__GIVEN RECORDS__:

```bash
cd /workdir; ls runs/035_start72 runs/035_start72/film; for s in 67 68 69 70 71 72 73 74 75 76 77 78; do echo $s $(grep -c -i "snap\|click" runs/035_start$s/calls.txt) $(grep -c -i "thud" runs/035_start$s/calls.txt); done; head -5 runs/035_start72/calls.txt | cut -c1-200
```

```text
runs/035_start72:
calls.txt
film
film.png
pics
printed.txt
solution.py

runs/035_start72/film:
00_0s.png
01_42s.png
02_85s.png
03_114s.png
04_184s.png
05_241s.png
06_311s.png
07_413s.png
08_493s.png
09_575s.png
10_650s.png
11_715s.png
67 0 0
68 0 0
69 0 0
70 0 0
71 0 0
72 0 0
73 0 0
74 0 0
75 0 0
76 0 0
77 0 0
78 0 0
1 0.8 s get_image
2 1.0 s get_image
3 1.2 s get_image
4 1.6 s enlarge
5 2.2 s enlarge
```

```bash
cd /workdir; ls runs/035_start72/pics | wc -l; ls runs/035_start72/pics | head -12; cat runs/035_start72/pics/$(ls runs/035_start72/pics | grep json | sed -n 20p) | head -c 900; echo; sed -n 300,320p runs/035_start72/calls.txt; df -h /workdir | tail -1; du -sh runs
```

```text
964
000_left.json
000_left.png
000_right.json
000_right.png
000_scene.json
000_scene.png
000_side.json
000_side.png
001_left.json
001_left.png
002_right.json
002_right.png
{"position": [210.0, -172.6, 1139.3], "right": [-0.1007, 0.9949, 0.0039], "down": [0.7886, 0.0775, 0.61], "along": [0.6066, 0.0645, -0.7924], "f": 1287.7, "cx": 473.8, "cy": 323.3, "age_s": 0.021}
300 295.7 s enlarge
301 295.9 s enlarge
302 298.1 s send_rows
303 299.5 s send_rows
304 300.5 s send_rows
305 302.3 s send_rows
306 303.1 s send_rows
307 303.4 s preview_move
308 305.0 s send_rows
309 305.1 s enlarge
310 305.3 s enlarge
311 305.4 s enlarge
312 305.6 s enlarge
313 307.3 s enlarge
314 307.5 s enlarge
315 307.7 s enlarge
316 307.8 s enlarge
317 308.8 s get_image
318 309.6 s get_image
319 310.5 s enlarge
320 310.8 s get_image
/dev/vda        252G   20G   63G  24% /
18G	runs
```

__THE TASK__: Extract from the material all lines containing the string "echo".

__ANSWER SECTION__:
cd /workdir; ls runs/035_start72 runs/035_start72/film; for s in 67 68 69 70 71 72 73 74 75 76 77 78; do echo $s $(grep -c -i "snap\|click" runs/035_start$s/calls.txt) $(grep -c -i "thud" runs/035_start$s/calls.txt); done; head -5 runs/035_start72/calls.txt | cut -c1-200
cd /workdir; ls runs/035_start72/pics | wc -l; ls runs/035_start72/pics | head -12; cat runs/035_start72/pics/$(ls runs/035_start72/pics | grep json | sed -n 20p) | head -c 900; echo; sed -n 300,320p runs/035_start72/calls.txt; df -h /workdir | tail -1; du -sh runs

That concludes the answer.